26.01.26
09:52
Reuters
Frankfurt, 26. Jan (Reuters) - Der Goldpreis(XAU=) eilt in der neuen Woche von Meilenstein zu Meilenstein. Das in Krisenzeiten als "sicherer Hafen" geltende gelbe Metall verteuerte sich am Montagvormittag um bis zu 2,6 Prozent auf 5110,50 Dollar je Feinunze. Erst wenige Stunden zuvor hatte es die historische Marke von 5000 Dollar übersprungen. Gefragt war auch Silber(XAG=), das erst am Freitag die Schallmauer von 100 Dollar geknackt hatte. Am Montag schoss der Preis für das Edelmetall um sieben Prozent nach oben und erreichte mit 110,11 Dollar ebenfalls ein neues Allzeithoch. Im vergangenen Jahr verteuerte sich Silber um rund 150 Prozent, bei Gold lag das Plus bei etwa 65 Prozent. Anfang 2026 nahm die Rally weiter Fahrt auf.
Eine ähnliche Entwicklung zeigt sich bei Platin(XPT=) und Palladium(XPD=), die als günstigere Alternativen zu Gold gelten.

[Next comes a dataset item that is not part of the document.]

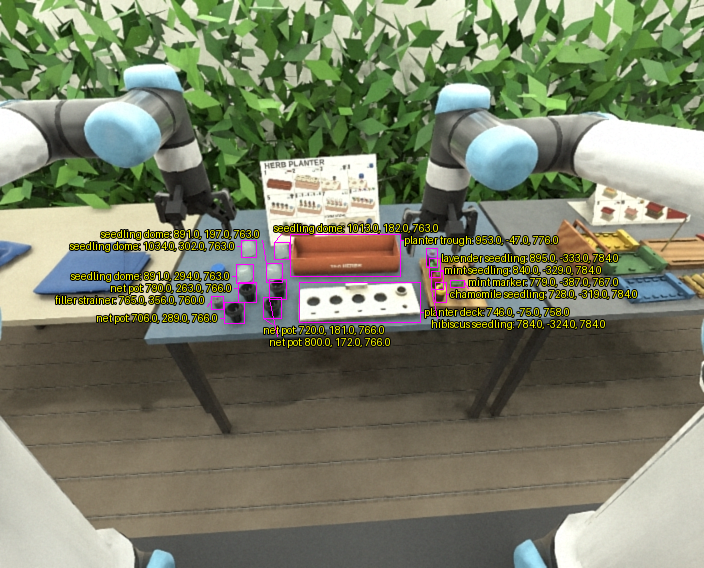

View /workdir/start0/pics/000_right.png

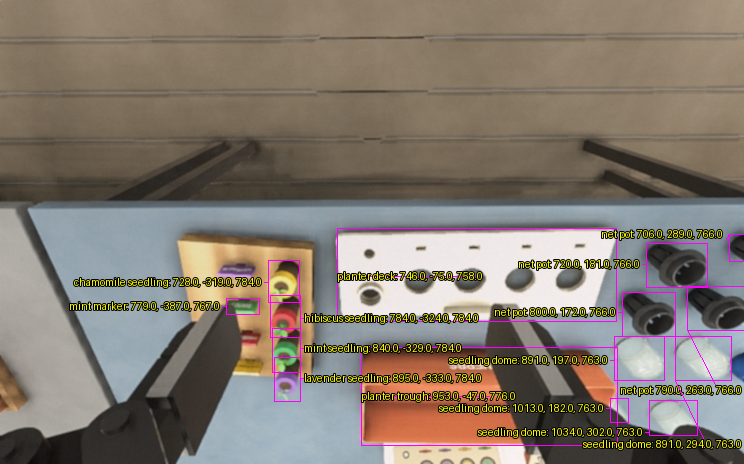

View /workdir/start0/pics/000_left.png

Experten führen den Run auf Edelmetalle unter anderem auf den jüngsten Zinssenkungskurs der US-Notenbank Fed, geopolitische Konfliktherde, Käufe der Zentralbanken und ETF-Zuflüsse zurück. "Bemerkenswert ist dabei, dass der Preisanstieg nicht von spekulativer Überhitzung begleitet wird", sagte Heraeus-Edelmetallhändler Alexander Zumpfe. Dem Experten zufolge bleiben derzeit insbesondere langfristig orientierte Investoren auf der Käuferseite. Dies deute darauf hin, dass Gold zunehmend als strategisches Absicherungsinstrument gegen politische Unberechenbarkeit, fiskalische Risiken und Währungsabwertung genutzt werde.
(Bericht von Sanne Schimanski, redigiert von Sabine Wollrab. Bei Rückfragen wenden Sie sich an unsere Redaktion unter berlin.newsroom@thomsonreuters.com (für Politik und Konjunktur) oder frankfurt.newsroom@thomsonreuters.com (für Unternehmen und Märkte).)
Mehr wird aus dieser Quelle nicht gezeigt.